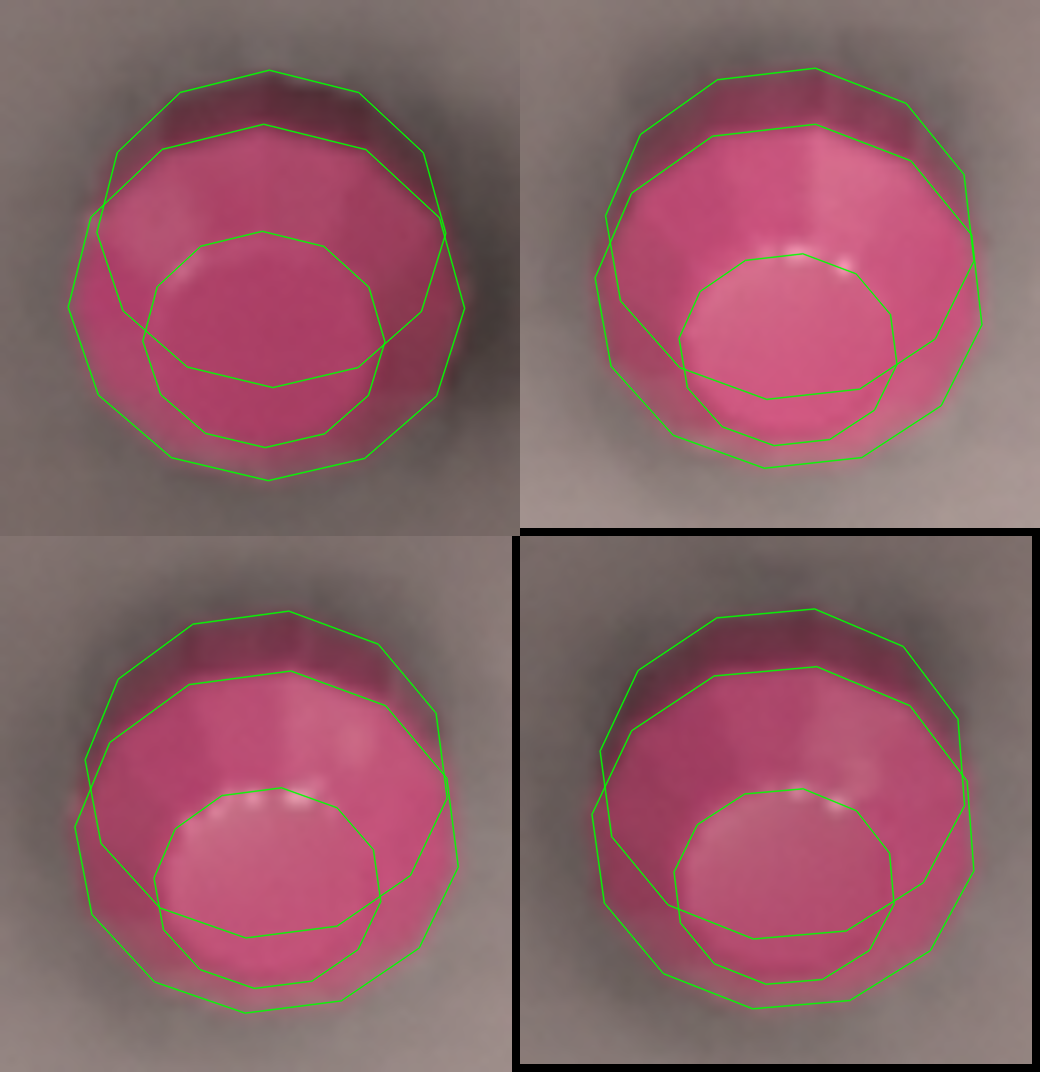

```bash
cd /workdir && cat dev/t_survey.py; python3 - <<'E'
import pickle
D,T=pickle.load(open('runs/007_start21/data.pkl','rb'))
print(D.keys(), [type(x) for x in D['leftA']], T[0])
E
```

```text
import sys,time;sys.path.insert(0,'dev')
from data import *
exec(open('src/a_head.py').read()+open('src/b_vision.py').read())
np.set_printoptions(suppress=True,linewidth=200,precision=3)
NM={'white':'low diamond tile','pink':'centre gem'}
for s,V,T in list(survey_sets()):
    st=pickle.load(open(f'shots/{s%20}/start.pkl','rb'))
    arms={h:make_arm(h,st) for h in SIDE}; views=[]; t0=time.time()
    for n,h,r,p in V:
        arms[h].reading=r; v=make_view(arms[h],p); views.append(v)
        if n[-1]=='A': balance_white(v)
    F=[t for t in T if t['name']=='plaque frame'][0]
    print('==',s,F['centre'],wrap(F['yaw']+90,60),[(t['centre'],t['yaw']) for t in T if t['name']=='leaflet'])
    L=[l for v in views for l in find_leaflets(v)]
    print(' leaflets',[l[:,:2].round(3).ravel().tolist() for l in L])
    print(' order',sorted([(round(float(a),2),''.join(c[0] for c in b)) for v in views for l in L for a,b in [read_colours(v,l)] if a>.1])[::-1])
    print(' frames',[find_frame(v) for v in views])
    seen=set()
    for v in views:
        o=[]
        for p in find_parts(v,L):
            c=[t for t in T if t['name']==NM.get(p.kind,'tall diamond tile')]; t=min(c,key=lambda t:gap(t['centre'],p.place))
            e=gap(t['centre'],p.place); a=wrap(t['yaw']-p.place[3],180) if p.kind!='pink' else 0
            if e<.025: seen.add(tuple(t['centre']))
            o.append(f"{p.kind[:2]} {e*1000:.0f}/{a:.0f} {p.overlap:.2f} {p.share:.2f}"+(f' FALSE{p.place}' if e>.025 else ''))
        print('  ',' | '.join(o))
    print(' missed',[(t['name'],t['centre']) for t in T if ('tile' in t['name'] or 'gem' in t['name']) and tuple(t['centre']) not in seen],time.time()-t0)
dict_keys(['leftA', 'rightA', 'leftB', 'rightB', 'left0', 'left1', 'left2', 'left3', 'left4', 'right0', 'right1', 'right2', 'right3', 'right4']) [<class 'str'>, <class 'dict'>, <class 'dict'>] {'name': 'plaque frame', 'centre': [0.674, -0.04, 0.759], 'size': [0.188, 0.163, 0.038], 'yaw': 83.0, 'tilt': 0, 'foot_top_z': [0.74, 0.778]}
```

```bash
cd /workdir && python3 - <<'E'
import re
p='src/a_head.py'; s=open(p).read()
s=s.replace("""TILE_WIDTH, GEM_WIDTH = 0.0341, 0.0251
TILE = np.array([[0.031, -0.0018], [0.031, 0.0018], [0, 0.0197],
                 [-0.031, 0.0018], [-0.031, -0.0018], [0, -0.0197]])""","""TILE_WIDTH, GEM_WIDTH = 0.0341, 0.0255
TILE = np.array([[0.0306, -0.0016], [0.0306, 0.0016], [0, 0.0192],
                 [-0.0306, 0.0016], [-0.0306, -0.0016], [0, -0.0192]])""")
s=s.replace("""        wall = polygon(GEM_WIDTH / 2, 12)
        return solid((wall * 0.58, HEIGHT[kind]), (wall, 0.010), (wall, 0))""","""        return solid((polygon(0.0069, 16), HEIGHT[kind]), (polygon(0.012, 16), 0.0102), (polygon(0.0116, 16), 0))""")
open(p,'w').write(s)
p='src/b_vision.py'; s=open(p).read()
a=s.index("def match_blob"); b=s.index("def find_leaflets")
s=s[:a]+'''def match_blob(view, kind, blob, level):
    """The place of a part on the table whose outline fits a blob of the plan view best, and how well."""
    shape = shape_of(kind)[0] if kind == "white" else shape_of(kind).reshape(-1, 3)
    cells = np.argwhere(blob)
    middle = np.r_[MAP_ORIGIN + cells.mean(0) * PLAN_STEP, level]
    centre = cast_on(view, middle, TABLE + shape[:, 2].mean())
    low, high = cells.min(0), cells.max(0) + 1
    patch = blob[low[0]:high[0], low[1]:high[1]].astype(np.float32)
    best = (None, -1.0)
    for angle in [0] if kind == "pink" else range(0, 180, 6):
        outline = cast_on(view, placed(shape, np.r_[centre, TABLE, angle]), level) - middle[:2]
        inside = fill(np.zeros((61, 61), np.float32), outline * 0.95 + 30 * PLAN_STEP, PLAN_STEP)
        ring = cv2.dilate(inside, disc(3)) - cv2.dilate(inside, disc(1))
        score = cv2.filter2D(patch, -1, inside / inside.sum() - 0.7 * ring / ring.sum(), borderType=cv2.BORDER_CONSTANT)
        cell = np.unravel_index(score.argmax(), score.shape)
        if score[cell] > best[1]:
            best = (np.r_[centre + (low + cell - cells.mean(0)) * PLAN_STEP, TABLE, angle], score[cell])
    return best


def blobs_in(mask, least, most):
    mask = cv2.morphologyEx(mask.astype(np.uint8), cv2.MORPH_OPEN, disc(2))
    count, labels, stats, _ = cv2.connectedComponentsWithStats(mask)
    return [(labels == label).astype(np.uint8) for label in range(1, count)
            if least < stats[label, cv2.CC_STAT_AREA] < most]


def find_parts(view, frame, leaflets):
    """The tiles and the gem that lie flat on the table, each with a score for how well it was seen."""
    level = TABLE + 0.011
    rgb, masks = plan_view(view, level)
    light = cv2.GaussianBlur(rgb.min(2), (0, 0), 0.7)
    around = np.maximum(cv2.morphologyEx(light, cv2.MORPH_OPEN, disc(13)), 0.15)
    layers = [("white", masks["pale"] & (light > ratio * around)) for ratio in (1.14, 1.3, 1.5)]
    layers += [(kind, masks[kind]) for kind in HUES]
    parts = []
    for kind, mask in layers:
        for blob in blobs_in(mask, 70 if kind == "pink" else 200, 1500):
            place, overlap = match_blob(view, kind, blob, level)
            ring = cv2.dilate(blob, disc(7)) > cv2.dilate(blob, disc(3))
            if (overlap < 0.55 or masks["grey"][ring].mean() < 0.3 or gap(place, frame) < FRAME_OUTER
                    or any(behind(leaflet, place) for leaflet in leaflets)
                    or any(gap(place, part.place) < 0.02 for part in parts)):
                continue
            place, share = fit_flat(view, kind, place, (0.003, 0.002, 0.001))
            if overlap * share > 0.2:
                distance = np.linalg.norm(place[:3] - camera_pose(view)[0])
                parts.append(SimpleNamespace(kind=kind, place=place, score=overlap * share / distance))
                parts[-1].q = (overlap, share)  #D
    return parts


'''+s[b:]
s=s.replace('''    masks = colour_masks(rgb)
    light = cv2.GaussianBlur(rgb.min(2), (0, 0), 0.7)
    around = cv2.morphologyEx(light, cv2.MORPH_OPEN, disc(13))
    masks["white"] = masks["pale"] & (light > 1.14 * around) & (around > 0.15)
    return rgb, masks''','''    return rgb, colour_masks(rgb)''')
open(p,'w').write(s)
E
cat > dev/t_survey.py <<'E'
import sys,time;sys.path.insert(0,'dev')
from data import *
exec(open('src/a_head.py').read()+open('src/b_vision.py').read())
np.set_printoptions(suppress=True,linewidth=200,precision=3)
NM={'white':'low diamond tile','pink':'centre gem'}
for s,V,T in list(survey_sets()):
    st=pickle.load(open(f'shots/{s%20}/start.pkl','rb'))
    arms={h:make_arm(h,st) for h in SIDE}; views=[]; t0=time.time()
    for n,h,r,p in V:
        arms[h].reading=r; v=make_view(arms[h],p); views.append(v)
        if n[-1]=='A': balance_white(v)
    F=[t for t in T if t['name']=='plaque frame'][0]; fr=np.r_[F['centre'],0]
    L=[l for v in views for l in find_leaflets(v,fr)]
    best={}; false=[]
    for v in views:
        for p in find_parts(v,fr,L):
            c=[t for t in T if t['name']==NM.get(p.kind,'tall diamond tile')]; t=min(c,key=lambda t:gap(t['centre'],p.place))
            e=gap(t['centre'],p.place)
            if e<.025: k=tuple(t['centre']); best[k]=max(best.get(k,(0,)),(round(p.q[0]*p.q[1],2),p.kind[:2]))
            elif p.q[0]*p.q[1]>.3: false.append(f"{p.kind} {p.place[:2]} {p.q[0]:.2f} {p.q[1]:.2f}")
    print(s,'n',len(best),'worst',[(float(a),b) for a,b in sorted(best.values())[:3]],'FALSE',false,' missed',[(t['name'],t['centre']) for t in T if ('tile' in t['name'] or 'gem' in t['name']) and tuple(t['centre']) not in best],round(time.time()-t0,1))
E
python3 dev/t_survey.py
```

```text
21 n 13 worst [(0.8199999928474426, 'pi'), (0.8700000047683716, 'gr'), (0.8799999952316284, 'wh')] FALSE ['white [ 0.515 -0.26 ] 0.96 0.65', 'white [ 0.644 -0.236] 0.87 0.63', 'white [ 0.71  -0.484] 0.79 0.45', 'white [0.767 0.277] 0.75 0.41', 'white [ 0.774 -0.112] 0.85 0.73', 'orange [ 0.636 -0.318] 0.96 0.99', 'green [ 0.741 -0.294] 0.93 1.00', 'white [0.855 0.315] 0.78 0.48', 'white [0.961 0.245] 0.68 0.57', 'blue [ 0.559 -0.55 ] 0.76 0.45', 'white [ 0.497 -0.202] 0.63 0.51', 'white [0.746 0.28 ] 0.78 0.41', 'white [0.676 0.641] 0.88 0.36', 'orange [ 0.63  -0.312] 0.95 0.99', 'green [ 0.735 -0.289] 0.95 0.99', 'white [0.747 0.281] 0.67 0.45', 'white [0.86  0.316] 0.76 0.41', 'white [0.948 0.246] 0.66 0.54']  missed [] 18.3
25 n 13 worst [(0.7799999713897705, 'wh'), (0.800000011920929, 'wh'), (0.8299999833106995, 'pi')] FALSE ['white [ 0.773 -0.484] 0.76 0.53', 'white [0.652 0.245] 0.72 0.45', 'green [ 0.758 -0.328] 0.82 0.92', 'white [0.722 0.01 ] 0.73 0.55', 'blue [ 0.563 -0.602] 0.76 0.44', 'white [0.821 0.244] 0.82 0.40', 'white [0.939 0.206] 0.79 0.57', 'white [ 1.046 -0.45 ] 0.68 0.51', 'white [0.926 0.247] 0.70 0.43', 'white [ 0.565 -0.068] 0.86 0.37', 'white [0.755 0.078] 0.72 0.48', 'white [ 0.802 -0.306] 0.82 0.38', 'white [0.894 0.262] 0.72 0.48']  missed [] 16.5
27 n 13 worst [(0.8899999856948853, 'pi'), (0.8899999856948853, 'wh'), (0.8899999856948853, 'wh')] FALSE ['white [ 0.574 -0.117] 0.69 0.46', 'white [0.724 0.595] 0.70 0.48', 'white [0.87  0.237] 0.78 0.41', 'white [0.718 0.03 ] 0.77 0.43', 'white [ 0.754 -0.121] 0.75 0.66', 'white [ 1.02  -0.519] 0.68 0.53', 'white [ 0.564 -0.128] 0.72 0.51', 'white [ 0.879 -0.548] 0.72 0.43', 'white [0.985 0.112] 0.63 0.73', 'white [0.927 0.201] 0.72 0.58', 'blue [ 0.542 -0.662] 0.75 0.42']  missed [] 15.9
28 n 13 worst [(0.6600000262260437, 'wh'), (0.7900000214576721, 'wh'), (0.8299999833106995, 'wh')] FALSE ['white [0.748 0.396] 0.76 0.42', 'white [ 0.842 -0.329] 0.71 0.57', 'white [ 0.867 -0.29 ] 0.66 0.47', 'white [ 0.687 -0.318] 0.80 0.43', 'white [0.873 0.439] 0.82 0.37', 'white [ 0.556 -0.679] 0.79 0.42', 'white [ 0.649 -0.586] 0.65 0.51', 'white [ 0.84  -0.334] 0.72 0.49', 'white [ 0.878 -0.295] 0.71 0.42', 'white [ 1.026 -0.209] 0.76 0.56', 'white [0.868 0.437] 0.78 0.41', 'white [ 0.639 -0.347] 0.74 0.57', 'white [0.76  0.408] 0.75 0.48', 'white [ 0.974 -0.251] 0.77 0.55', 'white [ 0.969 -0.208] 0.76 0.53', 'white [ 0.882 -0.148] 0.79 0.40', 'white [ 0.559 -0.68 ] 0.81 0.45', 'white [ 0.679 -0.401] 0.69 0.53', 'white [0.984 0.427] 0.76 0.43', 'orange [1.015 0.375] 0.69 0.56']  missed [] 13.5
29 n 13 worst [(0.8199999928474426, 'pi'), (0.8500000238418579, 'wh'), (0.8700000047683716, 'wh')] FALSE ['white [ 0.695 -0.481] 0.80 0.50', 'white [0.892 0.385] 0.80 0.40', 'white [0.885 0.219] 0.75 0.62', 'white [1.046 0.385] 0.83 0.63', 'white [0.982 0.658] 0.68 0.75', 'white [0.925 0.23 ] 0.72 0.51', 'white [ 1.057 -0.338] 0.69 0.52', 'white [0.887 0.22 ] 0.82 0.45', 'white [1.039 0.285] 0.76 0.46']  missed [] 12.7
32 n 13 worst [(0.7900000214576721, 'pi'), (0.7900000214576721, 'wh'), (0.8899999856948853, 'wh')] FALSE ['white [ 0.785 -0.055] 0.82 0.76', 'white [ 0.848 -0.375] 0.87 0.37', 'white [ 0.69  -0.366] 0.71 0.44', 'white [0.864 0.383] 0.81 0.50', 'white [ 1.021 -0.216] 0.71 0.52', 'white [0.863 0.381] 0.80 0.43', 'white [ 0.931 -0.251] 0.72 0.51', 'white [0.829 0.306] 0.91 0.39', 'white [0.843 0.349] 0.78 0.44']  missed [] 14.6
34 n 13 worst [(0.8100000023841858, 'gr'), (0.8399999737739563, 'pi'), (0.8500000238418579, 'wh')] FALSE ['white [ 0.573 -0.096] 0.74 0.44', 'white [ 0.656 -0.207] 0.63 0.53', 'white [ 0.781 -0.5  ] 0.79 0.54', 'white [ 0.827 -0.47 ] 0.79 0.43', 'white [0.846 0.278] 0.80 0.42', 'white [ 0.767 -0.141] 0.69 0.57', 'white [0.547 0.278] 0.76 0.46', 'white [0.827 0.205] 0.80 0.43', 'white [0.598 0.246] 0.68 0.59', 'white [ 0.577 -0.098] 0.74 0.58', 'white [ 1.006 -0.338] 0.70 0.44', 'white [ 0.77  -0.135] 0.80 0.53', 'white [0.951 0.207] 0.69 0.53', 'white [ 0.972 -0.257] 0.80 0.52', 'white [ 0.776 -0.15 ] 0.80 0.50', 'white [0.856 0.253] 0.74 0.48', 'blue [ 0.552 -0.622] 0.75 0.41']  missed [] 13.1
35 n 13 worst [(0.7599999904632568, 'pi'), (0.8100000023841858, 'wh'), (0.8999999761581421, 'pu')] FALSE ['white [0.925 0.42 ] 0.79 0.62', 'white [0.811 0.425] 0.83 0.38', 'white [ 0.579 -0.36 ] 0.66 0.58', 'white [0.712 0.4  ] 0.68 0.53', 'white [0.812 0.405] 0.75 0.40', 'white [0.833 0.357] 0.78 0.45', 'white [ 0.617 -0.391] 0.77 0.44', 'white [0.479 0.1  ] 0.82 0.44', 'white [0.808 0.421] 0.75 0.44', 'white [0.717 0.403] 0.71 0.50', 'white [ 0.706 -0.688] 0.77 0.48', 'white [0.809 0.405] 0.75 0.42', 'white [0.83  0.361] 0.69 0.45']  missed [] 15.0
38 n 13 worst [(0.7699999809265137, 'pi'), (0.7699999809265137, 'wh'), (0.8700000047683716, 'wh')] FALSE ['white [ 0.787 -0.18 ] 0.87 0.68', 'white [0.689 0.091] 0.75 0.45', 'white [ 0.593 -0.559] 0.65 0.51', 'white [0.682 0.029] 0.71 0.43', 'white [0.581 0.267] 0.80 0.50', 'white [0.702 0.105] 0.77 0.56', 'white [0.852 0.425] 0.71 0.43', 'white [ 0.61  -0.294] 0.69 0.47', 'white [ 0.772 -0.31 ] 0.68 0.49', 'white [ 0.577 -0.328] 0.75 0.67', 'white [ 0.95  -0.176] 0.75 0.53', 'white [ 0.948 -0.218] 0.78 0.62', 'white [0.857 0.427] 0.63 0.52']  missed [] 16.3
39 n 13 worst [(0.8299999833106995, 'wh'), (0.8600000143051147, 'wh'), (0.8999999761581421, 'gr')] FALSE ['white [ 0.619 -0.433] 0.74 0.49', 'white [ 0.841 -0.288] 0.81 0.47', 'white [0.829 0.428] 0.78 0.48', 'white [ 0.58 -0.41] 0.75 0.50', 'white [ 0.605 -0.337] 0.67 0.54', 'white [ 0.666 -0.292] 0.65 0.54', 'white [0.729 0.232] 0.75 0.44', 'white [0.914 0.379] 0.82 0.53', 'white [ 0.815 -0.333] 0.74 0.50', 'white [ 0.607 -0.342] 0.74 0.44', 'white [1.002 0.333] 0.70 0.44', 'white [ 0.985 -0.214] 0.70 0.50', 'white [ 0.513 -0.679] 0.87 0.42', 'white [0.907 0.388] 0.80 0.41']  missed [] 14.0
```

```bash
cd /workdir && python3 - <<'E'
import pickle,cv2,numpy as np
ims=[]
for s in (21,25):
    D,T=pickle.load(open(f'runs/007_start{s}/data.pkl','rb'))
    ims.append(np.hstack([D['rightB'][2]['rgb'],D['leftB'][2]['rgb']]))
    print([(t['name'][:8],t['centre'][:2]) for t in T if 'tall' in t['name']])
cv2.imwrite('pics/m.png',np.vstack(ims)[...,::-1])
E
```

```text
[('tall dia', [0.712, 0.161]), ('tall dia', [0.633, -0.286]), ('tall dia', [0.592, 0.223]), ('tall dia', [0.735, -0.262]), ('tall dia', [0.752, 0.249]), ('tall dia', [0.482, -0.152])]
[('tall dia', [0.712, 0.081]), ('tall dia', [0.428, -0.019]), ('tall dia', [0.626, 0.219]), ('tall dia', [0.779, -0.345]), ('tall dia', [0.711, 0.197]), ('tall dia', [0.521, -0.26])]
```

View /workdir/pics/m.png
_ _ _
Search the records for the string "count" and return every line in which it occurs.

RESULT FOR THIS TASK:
    count, labels, stats, _ = cv2.connectedComponentsWithStats(mask)
    return [(labels == label).astype(np.uint8) for label in range(1, count)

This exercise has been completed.